Dans quelle mesure cela fait-il une différence si je suis le seul à recevoir le revenu de base ou si tous ceux et celles qui m'entourent le reçoivent également ?

Il pourrait y avoir de la jalousie, et l'entourage joue également un rôle économique. Si tout le monde avait plus d'argent, cela aurait un impact plus important sur l'économie. Ce sont des effets macroéconomiques qui ne peuvent guère être testés dans de telles études. Globalement, nous pourrions en apprendre beaucoup plus en réalisant ces expériences dans autant d'environnements et de pays différents que possible.

Maintenant, la question de toutes les questions : le revenu de base inconditionnel deviendra-t-il bientôt réalité ? Ces résultats scientifiques peuvent-ils réellement faire évoluer les mentalités en politique ?

Je pense que c'est naïf, même si c'est bien sûr une belle idée.

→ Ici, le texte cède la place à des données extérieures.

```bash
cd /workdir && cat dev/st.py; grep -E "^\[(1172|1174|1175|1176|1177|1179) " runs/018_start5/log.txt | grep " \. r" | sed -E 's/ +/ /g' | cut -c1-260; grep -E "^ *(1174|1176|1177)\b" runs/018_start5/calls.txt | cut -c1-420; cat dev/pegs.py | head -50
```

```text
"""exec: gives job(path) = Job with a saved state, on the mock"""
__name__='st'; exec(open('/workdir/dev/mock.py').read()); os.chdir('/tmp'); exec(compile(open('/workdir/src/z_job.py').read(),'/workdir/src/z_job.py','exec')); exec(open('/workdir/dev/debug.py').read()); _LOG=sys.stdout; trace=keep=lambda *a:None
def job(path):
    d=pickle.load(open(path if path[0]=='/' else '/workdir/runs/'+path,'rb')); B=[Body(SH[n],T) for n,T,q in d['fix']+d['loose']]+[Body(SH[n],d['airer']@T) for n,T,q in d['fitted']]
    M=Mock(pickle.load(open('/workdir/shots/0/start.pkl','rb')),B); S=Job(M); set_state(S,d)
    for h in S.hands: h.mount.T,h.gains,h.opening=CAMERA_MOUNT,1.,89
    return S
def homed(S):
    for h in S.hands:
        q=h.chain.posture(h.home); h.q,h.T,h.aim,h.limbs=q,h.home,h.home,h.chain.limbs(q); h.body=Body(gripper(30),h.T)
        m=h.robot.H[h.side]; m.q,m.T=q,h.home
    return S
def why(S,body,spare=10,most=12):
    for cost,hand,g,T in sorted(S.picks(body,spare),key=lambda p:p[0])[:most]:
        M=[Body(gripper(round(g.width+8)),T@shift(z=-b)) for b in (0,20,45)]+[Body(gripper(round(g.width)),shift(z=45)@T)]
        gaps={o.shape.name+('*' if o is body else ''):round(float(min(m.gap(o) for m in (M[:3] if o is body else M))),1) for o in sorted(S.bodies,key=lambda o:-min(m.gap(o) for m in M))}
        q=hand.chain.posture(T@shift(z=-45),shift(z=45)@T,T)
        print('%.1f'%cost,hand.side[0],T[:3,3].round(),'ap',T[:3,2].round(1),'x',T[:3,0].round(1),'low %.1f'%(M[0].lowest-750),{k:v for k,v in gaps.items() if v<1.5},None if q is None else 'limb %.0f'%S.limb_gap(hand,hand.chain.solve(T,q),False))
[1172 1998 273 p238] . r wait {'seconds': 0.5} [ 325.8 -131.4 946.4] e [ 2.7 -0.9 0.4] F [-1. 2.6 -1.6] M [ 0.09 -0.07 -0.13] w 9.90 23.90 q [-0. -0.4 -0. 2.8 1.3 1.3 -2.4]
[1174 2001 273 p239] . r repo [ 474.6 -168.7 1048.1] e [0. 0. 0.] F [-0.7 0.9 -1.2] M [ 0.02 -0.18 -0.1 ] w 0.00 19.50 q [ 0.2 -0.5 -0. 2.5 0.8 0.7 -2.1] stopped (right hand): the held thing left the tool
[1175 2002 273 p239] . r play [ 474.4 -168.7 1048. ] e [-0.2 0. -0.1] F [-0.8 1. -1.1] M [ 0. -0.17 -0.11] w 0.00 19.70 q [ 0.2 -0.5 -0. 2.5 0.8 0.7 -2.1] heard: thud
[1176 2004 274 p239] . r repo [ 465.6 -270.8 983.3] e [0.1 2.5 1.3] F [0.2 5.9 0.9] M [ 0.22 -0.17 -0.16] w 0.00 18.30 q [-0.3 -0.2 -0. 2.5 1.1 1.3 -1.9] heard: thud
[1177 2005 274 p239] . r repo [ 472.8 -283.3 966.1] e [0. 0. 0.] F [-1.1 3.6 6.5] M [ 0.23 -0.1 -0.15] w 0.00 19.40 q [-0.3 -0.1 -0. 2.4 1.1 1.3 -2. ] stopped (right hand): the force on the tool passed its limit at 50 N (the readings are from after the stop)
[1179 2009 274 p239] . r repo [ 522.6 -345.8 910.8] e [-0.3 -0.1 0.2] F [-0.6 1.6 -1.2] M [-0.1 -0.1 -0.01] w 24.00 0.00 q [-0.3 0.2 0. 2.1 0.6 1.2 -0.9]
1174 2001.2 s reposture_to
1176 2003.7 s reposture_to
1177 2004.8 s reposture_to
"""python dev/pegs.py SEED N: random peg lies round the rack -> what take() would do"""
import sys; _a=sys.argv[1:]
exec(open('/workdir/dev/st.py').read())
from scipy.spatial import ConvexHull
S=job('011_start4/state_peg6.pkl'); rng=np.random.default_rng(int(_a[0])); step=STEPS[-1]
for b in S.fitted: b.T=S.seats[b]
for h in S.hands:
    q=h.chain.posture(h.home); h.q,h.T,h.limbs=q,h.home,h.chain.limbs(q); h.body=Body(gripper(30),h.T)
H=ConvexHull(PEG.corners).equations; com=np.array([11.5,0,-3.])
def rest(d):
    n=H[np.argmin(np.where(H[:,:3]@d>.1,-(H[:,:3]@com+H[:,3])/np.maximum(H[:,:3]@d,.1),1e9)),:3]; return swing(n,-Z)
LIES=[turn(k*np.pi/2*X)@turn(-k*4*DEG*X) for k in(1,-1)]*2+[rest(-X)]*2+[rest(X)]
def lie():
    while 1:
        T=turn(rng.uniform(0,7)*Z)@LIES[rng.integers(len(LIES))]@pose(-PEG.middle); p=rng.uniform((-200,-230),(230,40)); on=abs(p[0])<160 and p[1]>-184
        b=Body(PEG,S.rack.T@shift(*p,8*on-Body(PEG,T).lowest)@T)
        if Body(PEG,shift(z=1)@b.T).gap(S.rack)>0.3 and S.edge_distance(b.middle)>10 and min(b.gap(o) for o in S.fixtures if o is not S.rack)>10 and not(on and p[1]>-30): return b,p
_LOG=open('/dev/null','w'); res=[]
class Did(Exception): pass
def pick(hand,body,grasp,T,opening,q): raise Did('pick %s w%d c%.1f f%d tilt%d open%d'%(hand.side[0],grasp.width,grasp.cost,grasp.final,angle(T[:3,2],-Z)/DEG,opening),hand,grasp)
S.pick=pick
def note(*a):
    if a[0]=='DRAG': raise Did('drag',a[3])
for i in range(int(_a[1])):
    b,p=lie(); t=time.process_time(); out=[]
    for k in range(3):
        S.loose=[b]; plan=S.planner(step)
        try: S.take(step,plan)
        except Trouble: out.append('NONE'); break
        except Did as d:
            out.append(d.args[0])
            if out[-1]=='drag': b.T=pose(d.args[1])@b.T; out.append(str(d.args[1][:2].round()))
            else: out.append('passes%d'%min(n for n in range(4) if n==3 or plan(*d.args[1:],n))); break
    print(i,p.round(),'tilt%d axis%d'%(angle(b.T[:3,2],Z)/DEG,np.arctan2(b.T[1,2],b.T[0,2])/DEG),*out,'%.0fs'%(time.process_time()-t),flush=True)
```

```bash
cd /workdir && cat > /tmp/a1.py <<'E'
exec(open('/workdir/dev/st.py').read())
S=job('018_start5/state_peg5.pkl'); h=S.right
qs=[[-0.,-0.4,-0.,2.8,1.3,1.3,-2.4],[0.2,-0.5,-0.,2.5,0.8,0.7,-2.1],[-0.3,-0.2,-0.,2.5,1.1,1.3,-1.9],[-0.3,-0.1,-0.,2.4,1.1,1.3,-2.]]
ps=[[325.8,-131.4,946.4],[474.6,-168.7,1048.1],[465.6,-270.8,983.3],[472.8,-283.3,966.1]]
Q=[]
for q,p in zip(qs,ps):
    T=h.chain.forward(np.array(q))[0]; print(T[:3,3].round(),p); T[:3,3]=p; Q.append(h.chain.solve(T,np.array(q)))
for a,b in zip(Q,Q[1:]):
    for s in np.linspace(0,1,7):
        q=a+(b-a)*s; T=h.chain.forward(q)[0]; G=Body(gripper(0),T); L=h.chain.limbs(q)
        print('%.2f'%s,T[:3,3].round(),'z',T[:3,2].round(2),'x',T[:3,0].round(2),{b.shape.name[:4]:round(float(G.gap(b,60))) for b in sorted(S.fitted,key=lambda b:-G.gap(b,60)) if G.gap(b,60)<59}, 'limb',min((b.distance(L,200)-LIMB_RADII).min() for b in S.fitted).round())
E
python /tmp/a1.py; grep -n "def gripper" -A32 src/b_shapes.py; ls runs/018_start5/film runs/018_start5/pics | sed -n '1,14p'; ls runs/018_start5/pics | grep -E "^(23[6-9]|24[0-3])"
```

Nous ne comprendrons vraiment ce que peut apporter le revenu de base inconditionnel que lorsqu'il sera effectivement mis en œuvre. Tout le reste, et ce malgré la valeur des expériences réalisées, nous apprend en fin de compte surtout quelque chose sur le comportement humain. Par exemple, que nous nous habituerions rapidement à recevoir 1 000 euros par mois sur notre compte en banque, sans condition.